Es war um den 20. Jänner. Snowboarden daheim, am Hausberg. Ja – wir durften uns auch zu den glücklichen Tiroler*innen zählen, die den Lockdown nutzten und viel Zeit am Berg verbrachten. Es war ein Samstag. Wir, das sind meine beiden zwölf und 14 Jahre alten Buben, saßen gerade am Lift. Propellerbrummen, ein Hubschrauber flog Richtung Kühtai. Ein Hubschrauber ist nichts Besonderes.

Es folgte ein zweiter Hubschrauber – und dann flog der erste wieder retour und dann gleich wieder über uns hinweg Richtung Kühtai. Man weiß dann einfach, dass irgendwo in der Nähe ein Lawinenabgang gewesen sein muss. Dass Bergretter*innen zur Unfallstelle geflogen werden. Das sind die Momente, in denen es einem kalt über den Rücken läuft und man einfach hofft, dass nichts Gröberes passiert ist.

Am späteren Nachmittag dann die ersten Meldungen.

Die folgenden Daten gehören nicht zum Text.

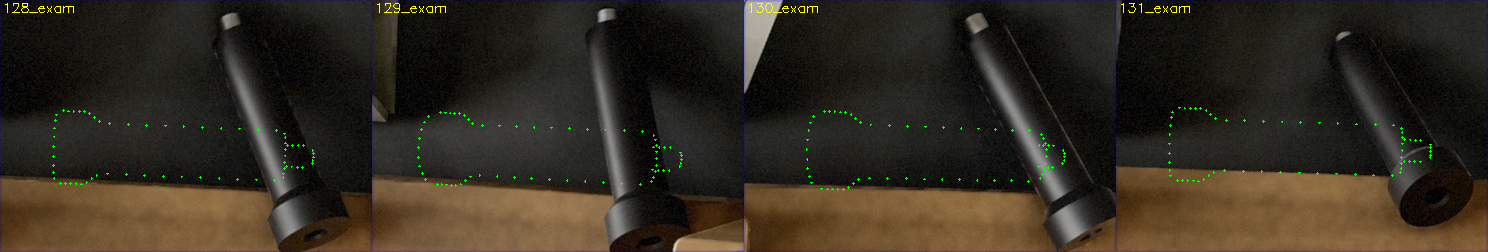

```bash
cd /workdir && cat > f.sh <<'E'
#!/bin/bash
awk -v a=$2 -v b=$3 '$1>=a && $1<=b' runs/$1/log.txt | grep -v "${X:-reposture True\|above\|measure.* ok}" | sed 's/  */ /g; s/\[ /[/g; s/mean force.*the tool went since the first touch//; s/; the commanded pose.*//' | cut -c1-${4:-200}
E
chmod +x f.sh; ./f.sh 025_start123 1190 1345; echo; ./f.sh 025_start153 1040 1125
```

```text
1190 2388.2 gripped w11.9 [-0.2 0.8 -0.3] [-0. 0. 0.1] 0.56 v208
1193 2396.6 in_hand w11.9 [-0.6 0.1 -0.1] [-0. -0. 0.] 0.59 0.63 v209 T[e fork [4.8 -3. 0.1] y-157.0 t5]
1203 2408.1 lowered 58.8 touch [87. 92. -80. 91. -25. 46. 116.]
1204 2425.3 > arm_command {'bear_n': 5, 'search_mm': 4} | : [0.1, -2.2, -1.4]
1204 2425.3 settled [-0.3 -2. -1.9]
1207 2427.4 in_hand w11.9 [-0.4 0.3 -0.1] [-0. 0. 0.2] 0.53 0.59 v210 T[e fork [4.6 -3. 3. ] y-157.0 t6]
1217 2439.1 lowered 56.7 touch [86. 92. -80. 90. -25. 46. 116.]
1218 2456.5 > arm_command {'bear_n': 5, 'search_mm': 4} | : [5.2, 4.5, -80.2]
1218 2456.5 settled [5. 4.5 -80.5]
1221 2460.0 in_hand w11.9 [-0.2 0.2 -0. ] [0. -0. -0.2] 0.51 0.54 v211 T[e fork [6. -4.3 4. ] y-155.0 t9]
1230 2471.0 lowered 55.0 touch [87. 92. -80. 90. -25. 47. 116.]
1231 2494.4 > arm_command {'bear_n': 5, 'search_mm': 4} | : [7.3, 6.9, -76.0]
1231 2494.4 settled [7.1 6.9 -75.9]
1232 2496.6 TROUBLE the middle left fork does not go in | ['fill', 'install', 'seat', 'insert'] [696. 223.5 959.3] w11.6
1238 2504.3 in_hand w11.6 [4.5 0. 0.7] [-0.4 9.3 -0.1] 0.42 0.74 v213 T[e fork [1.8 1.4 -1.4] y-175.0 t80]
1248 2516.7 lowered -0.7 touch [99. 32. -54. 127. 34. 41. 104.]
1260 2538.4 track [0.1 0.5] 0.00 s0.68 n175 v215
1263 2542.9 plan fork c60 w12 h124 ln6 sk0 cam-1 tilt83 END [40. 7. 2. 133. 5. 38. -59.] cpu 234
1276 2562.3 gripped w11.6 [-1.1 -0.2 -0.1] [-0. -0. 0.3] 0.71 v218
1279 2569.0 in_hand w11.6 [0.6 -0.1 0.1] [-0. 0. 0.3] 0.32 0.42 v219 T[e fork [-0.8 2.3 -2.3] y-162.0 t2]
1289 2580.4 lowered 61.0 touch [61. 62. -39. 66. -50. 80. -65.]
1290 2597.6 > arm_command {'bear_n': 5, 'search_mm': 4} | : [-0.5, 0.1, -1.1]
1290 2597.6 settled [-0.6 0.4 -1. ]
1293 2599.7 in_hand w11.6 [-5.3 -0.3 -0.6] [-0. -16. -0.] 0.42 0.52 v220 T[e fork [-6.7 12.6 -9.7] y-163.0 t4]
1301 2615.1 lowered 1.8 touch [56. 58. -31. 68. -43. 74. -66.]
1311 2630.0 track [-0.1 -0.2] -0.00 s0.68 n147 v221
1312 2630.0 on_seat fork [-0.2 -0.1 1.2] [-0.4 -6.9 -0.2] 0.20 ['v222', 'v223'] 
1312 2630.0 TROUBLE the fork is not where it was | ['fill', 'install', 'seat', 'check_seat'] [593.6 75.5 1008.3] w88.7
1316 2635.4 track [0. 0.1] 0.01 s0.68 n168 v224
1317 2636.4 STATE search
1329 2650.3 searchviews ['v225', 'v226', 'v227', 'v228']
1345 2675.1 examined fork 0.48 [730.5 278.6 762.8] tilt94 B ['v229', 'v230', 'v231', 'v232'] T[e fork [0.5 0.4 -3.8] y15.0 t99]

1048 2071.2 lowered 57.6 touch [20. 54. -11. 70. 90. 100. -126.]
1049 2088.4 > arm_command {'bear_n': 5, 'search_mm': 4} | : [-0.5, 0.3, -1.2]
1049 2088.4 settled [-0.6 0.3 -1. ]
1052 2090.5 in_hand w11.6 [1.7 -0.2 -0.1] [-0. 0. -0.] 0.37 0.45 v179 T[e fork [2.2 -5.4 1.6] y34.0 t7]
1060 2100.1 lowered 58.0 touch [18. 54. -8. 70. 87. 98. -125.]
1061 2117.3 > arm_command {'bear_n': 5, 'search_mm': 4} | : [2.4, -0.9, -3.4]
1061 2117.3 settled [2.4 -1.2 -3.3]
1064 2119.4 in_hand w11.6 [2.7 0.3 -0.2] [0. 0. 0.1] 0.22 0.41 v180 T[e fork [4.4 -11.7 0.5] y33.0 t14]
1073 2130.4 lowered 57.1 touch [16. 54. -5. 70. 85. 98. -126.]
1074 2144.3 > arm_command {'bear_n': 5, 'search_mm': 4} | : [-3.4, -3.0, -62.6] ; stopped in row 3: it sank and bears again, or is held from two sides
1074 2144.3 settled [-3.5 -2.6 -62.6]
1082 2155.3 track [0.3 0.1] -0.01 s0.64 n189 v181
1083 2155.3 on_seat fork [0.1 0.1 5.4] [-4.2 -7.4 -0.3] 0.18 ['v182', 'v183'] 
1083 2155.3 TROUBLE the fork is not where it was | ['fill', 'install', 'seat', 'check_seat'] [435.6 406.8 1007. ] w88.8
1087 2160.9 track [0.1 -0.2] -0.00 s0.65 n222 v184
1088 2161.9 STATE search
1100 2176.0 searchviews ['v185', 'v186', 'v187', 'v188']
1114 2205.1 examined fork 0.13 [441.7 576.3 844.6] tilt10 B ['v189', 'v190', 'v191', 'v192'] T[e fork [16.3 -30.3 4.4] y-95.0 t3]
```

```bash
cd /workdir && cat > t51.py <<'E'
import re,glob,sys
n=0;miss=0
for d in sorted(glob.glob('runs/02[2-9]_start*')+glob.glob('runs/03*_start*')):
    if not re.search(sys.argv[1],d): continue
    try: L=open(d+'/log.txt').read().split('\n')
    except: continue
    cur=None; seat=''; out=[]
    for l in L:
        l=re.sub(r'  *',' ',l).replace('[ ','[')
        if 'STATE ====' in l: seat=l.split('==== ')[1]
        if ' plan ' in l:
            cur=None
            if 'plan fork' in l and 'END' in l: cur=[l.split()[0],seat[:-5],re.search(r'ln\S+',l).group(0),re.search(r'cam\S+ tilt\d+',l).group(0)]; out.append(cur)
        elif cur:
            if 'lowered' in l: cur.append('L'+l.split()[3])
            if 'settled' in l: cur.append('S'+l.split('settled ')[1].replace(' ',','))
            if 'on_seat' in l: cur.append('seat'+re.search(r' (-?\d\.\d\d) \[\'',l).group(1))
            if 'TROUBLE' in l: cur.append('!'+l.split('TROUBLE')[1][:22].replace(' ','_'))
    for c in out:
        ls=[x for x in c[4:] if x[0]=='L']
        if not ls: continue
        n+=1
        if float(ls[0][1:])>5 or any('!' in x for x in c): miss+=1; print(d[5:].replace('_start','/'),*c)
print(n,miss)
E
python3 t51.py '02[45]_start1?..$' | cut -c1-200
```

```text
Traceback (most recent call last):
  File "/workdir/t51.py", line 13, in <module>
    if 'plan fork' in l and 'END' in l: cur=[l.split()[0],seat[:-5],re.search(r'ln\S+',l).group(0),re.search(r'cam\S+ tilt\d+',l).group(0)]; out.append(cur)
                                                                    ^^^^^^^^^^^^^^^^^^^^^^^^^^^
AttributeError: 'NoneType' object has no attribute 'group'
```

Eine MEGA-Lawine auf der linken Seite und eine auf der rechten, irgendwo unterhalb vom Stausee. Ein Bub im Alter von 16 Jahren ist in der Lawine gestorben. Betroffenheit. Stille.

I FELT, I HAVE TO SHARE THIS!

Einige Tage später, kurzer Swipe über das Handydisplay, ein routinemäßiger Instagram Check. Der Blick bleibt an einer sehr simplen Einstellung hängen. Ein leerer Stuhl auf einer Terrasse, blauer Himmel, es wirkt sehr kalt. Im Hintergrund eine imposante Bergkulisse und ein Paar Skischuhe. Von der rechten Seite kommt eine junge Frau ins Bild. Mit lilafarbener Winterjacke und dunkler Kappe. Sie setzt sich auf den Stuhl, schaut gerade aus in ihre Handykamera. Man spürt sofort, dass sie etwas sehr bewegt, der Blick fällt zum kurzen Text: „VERY IMPORTANT MESSAGE. Please listen.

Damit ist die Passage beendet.